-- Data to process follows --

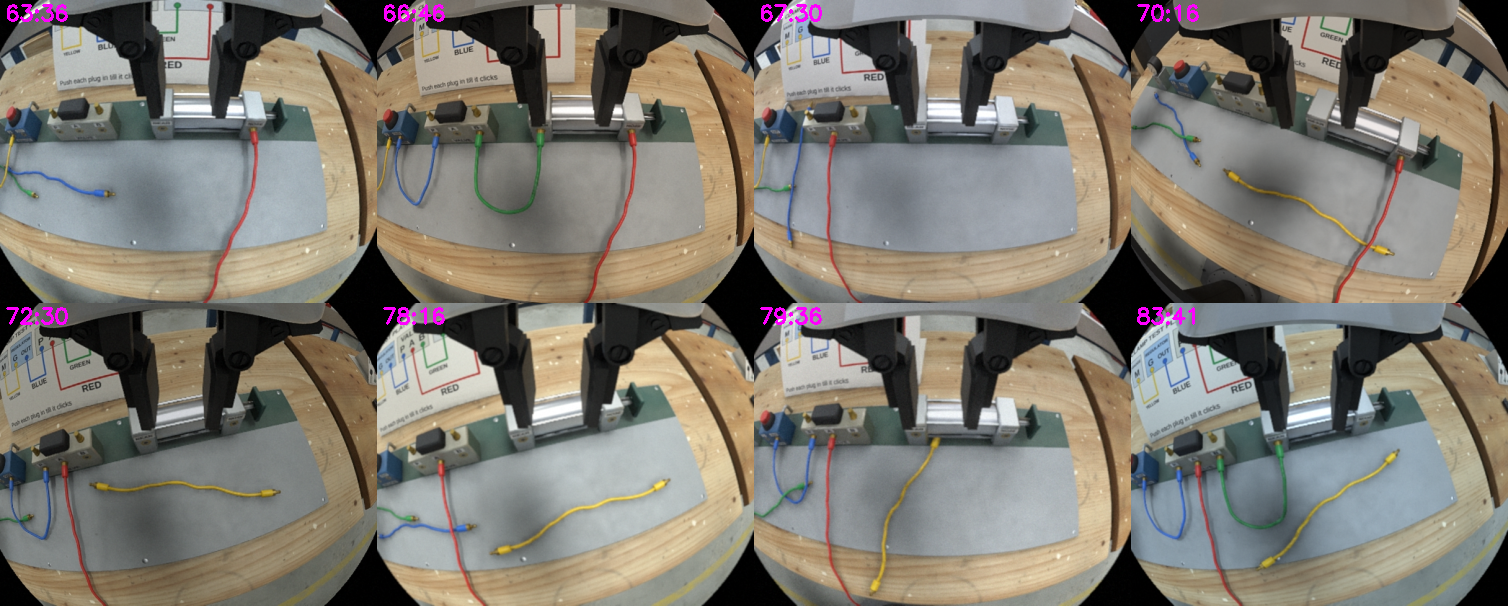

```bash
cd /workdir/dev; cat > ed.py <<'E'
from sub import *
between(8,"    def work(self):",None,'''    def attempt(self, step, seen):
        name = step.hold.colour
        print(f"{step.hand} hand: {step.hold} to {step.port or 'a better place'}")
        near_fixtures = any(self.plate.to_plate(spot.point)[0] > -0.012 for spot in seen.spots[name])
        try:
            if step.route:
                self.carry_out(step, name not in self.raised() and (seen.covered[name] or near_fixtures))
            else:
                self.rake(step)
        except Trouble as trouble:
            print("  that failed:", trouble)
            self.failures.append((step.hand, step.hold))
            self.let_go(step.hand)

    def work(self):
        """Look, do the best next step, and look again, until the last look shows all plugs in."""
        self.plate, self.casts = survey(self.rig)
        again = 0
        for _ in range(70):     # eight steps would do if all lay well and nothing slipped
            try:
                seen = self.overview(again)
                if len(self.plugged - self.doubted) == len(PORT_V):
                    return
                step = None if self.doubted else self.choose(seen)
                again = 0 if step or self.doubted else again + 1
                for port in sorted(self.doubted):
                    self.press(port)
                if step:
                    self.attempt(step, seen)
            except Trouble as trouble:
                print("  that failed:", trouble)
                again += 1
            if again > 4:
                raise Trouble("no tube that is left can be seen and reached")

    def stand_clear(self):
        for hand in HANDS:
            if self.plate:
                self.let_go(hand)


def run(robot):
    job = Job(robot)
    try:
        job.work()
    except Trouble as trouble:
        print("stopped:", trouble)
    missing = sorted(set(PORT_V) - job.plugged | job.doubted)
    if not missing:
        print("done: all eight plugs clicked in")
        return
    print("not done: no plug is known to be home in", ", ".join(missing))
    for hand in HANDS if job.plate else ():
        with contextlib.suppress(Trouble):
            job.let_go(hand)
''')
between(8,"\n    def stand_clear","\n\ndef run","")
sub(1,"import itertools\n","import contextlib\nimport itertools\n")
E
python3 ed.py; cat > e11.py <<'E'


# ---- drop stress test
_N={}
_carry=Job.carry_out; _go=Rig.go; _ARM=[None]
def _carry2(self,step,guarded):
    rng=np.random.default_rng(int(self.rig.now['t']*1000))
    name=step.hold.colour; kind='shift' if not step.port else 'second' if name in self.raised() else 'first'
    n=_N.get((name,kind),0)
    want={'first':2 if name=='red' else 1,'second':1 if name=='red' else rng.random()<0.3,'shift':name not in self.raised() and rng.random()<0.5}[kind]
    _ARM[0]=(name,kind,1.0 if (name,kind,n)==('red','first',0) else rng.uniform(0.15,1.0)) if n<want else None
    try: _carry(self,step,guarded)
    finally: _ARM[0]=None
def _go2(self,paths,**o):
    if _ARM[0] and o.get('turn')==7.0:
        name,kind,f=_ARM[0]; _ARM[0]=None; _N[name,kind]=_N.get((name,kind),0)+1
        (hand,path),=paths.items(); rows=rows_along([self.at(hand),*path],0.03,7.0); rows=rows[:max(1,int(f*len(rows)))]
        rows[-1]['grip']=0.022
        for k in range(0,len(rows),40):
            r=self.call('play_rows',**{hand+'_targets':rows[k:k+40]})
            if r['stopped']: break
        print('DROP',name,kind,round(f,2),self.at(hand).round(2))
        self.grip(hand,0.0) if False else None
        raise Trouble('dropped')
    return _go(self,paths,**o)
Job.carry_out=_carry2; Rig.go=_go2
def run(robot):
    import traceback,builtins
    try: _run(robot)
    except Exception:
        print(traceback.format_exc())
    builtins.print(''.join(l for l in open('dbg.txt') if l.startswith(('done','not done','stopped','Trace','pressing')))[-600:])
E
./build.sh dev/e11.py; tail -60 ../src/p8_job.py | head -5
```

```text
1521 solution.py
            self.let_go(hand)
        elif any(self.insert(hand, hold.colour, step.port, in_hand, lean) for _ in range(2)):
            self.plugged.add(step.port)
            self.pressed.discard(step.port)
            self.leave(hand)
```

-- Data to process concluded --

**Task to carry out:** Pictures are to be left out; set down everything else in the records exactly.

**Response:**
```bash
cd /workdir/dev; cat > ed.py <<'E'
from sub import *
between(8,"    def work(self):",None,'''    def attempt(self, step, seen):
        name = step.hold.colour
        print(f"{step.hand} hand: {step.hold} to {step.port or 'a better place'}")
        near_fixtures = any(self.plate.to_plate(spot.point)[0] > -0.012 for spot in seen.spots[name])
        try:
            if step.route:
                self.carry_out(step, name not in self.raised() and (seen.covered[name] or near_fixtures))
            else:
                self.rake(step)
        except Trouble as trouble:
            print("  that failed:", trouble)
            self.failures.append((step.hand, step.hold))
            self.let_go(step.hand)

    def work(self):
        """Look, do the best next step, and look again, until the last look shows all plugs in."""
        self.plate, self.casts = survey(self.rig)
        again = 0
        for _ in range(70):     # eight steps would do if all lay well and nothing slipped
            try:
                seen = self.overview(again)
                if len(self.plugged - self.doubted) == len(PORT_V):
                    return
                step = None if self.doubted else self.choose(seen)
                again = 0 if step or self.doubted else again + 1
                for port in sorted(self.doubted):
                    self.press(port)
                if step:
                    self.attempt(step, seen)
            except Trouble as trouble:
                print("  that failed:", trouble)
                again += 1
            if again > 4:
                raise Trouble("no tube that is left can be seen and reached")

    def stand_clear(self):
        for hand in HANDS:
            if self.plate:
                self.let_go(hand)


def run(robot):
    job = Job(robot)
    try:
        job.work()
    except Trouble as trouble:
        print("stopped:", trouble)
    missing = sorted(set(PORT_V) - job.plugged | job.doubted)
    if not missing:
        print("done: all eight plugs clicked in")
        return
    print("not done: no plug is known to be home in", ", ".join(missing))
    for hand in HANDS if job.plate else ():
        with contextlib.suppress(Trouble):
            job.let_go(hand)
''')
between(8,"\n    def stand_clear","\n\ndef run","")
sub(1,"import itertools\n","import contextlib\nimport itertools\n")
E
python3 ed.py; cat > e11.py <<'E'


# ---- drop stress test
_N={}
_carry=Job.carry_out; _go=Rig.go; _ARM=[None]
def _carry2(self,step,guarded):
    rng=np.random.default_rng(int(self.rig.now['t']*1000))
    name=step.hold.colour; kind='shift' if not step.port else 'second' if name in self.raised() else 'first'
    n=_N.get((name,kind),0)
    want={'first':2 if name=='red' else 1,'second':1 if name=='red' else rng.random()<0.3,'shift':name not in self.raised() and rng.random()<0.5}[kind]
    _ARM[0]=(name,kind,1.0 if (name,kind,n)==('red','first',0) else rng.uniform(0.15,1.0)) if n<want else None
    try: _carry(self,step,guarded)
    finally: _ARM[0]=None
def _go2(self,paths,**o):
    if _ARM[0] and o.get('turn')==7.0:
        name,kind,f=_ARM[0]; _ARM[0]=None; _N[name,kind]=_N.get((name,kind),0)+1
        (hand,path),=paths.items(); rows=rows_along([self.at(hand),*path],0.03,7.0); rows=rows[:max(1,int(f*len(rows)))]
        rows[-1]['grip']=0.022
        for k in range(0,len(rows),40):
            r=self.call('play_rows',**{hand+'_targets':rows[k:k+40]})
            if r['stopped']: break
        print('DROP',name,kind,round(f,2),self.at(hand).round(2))
        self.grip(hand,0.0) if False else None
        raise Trouble('dropped')
    return _go(self,paths,**o)
Job.carry_out=_carry2; Rig.go=_go2
def run(robot):
    import traceback,builtins
    try: _run(robot)
    except Exception:
        print(traceback.format_exc())
    builtins.print(''.join(l for l in open('dbg.txt') if l.startswith(('done','not done','stopped','Trace','pressing')))[-600:])
E
./build.sh dev/e11.py; tail -60 ../src/p8_job.py | head -5
```

```text
1521 solution.py
            self.let_go(hand)
        elif any(self.insert(hand, hold.colour, step.port, in_hand, lean) for _ in range(2)):
            self.plugged.add(step.port)
            self.pressed.discard(step.port)
            self.leave(hand)
```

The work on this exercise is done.